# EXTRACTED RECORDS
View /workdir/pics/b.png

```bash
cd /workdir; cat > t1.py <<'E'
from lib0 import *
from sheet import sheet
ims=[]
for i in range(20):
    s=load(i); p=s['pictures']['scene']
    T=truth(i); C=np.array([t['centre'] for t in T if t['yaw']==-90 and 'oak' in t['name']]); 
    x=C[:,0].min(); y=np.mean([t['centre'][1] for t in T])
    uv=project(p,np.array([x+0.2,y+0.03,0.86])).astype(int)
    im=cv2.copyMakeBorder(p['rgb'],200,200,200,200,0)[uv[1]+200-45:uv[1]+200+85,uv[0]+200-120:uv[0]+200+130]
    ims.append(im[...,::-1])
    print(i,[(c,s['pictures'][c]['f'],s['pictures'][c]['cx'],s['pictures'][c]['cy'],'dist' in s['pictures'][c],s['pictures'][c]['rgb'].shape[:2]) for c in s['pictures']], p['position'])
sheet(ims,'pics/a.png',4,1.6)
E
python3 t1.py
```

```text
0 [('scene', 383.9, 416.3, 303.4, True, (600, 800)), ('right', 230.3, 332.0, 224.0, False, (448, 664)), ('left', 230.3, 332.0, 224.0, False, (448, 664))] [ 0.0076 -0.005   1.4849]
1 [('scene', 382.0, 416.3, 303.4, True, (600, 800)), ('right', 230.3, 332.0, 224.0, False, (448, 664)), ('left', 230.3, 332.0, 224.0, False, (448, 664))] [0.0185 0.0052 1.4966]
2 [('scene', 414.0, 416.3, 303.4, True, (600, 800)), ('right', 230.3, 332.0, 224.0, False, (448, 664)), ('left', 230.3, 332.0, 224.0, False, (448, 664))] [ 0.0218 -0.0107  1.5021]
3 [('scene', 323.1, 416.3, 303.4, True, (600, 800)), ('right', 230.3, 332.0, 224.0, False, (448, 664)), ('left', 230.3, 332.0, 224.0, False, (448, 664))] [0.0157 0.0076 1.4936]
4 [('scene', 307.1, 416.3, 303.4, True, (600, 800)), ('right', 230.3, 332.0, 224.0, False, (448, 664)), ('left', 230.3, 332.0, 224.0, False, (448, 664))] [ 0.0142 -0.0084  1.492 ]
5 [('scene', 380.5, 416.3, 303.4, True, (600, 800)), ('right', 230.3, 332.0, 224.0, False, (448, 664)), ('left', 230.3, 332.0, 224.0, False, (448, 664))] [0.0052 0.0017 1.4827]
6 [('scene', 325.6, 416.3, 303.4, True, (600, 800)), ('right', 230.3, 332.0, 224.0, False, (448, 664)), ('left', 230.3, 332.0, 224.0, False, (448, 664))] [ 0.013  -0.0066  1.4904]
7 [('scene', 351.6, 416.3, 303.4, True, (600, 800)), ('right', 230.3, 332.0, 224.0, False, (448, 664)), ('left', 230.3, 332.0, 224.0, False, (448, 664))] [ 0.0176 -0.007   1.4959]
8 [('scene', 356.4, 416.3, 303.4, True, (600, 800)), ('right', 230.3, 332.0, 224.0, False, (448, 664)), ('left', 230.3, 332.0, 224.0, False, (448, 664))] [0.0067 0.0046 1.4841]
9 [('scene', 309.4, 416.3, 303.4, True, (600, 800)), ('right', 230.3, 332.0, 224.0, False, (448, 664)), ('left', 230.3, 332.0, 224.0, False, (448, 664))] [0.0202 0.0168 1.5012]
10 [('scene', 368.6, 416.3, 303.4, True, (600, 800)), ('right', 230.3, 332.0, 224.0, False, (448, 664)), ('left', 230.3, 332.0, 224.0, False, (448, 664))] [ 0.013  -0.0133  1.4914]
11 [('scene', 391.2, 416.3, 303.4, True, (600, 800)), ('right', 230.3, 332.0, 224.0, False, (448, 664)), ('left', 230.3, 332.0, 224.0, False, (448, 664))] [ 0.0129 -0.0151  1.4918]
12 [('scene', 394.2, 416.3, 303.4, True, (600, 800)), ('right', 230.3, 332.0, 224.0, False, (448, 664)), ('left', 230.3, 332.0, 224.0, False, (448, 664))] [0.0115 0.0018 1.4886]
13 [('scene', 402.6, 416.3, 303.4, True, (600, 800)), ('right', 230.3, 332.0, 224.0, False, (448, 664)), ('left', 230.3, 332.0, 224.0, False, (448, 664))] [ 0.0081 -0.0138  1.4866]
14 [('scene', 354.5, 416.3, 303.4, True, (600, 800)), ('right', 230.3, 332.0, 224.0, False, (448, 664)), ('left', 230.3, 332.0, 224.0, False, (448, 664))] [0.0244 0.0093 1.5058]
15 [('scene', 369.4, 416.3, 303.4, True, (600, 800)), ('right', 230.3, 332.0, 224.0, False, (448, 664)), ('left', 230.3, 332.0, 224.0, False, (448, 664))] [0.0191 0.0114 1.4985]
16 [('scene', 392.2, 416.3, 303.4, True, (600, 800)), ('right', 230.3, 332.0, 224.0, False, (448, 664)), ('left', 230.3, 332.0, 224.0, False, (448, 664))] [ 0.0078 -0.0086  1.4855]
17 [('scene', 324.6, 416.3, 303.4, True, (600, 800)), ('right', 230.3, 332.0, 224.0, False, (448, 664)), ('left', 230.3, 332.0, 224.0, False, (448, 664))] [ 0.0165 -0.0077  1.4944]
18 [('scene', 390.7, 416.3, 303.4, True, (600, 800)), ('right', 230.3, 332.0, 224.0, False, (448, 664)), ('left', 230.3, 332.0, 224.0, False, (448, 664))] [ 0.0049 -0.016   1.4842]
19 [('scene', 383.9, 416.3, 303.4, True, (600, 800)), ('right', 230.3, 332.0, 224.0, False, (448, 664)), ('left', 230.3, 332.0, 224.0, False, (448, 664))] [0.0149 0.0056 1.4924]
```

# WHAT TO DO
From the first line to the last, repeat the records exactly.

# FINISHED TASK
View /workdir/pics/b.png

```bash
cd /workdir; cat > t1.py <<'E'
from lib0 import *
from sheet import sheet
ims=[]
for i in range(20):
    s=load(i); p=s['pictures']['scene']
    T=truth(i); C=np.array([t['centre'] for t in T if t['yaw']==-90 and 'oak' in t['name']]); 
    x=C[:,0].min(); y=np.mean([t['centre'][1] for t in T])
    uv=project(p,np.array([x+0.2,y+0.03,0.86])).astype(int)
    im=cv2.copyMakeBorder(p['rgb'],200,200,200,200,0)[uv[1]+200-45:uv[1]+200+85,uv[0]+200-120:uv[0]+200+130]
    ims.append(im[...,::-1])
    print(i,[(c,s['pictures'][c]['f'],s['pictures'][c]['cx'],s['pictures'][c]['cy'],'dist' in s['pictures'][c],s['pictures'][c]['rgb'].shape[:2]) for c in s['pictures']], p['position'])
sheet(ims,'pics/a.png',4,1.6)
E
python3 t1.py
```

```text
0 [('scene', 383.9, 416.3, 303.4, True, (600, 800)), ('right', 230.3, 332.0, 224.0, False, (448, 664)), ('left', 230.3, 332.0, 224.0, False, (448, 664))] [ 0.0076 -0.005   1.4849]
1 [('scene', 382.0, 416.3, 303.4, True, (600, 800)), ('right', 230.3, 332.0, 224.0, False, (448, 664)), ('left', 230.3, 332.0, 224.0, False, (448, 664))] [0.0185 0.0052 1.4966]
2 [('scene', 414.0, 416.3, 303.4, True, (600, 800)), ('right', 230.3, 332.0, 224.0, False, (448, 664)), ('left', 230.3, 332.0, 224.0, False, (448, 664))] [ 0.0218 -0.0107  1.5021]
3 [('scene', 323.1, 416.3, 303.4, True, (600, 800)), ('right', 230.3, 332.0, 224.0, False, (448, 664)), ('left', 230.3, 332.0, 224.0, False, (448, 664))] [0.0157 0.0076 1.4936]
4 [('scene', 307.1, 416.3, 303.4, True, (600, 800)), ('right', 230.3, 332.0, 224.0, False, (448, 664)), ('left', 230.3, 332.0, 224.0, False, (448, 664))] [ 0.0142 -0.0084  1.492 ]
5 [('scene', 380.5, 416.3, 303.4, True, (600, 800)), ('right', 230.3, 332.0, 224.0, False, (448, 664)), ('left', 230.3, 332.0, 224.0, False, (448, 664))] [0.0052 0.0017 1.4827]
6 [('scene', 325.6, 416.3, 303.4, True, (600, 800)), ('right', 230.3, 332.0, 224.0, False, (448, 664)), ('left', 230.3, 332.0, 224.0, False, (448, 664))] [ 0.013  -0.0066  1.4904]
7 [('scene', 351.6, 416.3, 303.4, True, (600, 800)), ('right', 230.3, 332.0, 224.0, False, (448, 664)), ('left', 230.3, 332.0, 224.0, False, (448, 664))] [ 0.0176 -0.007   1.4959]
8 [('scene', 356.4, 416.3, 303.4, True, (600, 800)), ('right', 230.3, 332.0, 224.0, False, (448, 664)), ('left', 230.3, 332.0, 224.0, False, (448, 664))] [0.0067 0.0046 1.4841]
9 [('scene', 309.4, 416.3, 303.4, True, (600, 800)), ('right', 230.3, 332.0, 224.0, False, (448, 664)), ('left', 230.3, 332.0, 224.0, False, (448, 664))] [0.0202 0.0168 1.5012]
10 [('scene', 368.6, 416.3, 303.4, True, (600, 800)), ('right', 230.3, 332.0, 224.0, False, (448, 664)), ('left', 230.3, 332.0, 224.0, False, (448, 664))] [ 0.013  -0.0133  1.4914]
11 [('scene', 391.2, 416.3, 303.4, True, (600, 800)), ('right', 230.3, 332.0, 224.0, False, (448, 664)), ('left', 230.3, 332.0, 224.0, False, (448, 664))] [ 0.0129 -0.0151  1.4918]
12 [('scene', 394.2, 416.3, 303.4, True, (600, 800)), ('right', 230.3, 332.0, 224.0, False, (448, 664)), ('left', 230.3, 332.0, 224.0, False, (448, 664))] [0.0115 0.0018 1.4886]
13 [('scene', 402.6, 416.3, 303.4, True, (600, 800)), ('right', 230.3, 332.0, 224.0, False, (448, 664)), ('left', 230.3, 332.0, 224.0, False, (448, 664))] [ 0.0081 -0.0138  1.4866]
14 [('scene', 354.5, 416.3, 303.4, True, (600, 800)), ('right', 230.3, 332.0, 224.0, False, (448, 664)), ('left', 230.3, 332.0, 224.0, False, (448, 664))] [0.0244 0.0093 1.5058]
15 [('scene', 369.4, 416.3, 303.4, True, (600, 800)), ('right', 230.3, 332.0, 224.0, False, (448, 664)), ('left', 230.3, 332.0, 224.0, False, (448, 664))] [0.0191 0.0114 1.4985]
16 [('scene', 392.2, 416.3, 303.4, True, (600, 800)), ('right', 230.3, 332.0, 224.0, False, (448, 664)), ('left', 230.3, 332.0, 224.0, False, (448, 664))] [ 0.0078 -0.0086  1.4855]
17 [('scene', 324.6, 416.3, 303.4, True, (600, 800)), ('right', 230.3, 332.0, 224.0, False, (448, 664)), ('left', 230.3, 332.0, 224.0, False, (448, 664))] [ 0.0165 -0.0077  1.4944]
18 [('scene', 390.7, 416.3, 303.4, True, (600, 800)), ('right', 230.3, 332.0, 224.0, False, (448, 664)), ('left', 230.3, 332.0, 224.0, False, (448, 664))] [ 0.0049 -0.016   1.4842]
19 [('scene', 383.9, 416.3, 303.4, True, (600, 800)), ('right', 230.3, 332.0, 224.0, False, (448, 664)), ('left', 230.3, 332.0, 224.0, False, (448, 664))] [0.0149 0.0056 1.4924]
```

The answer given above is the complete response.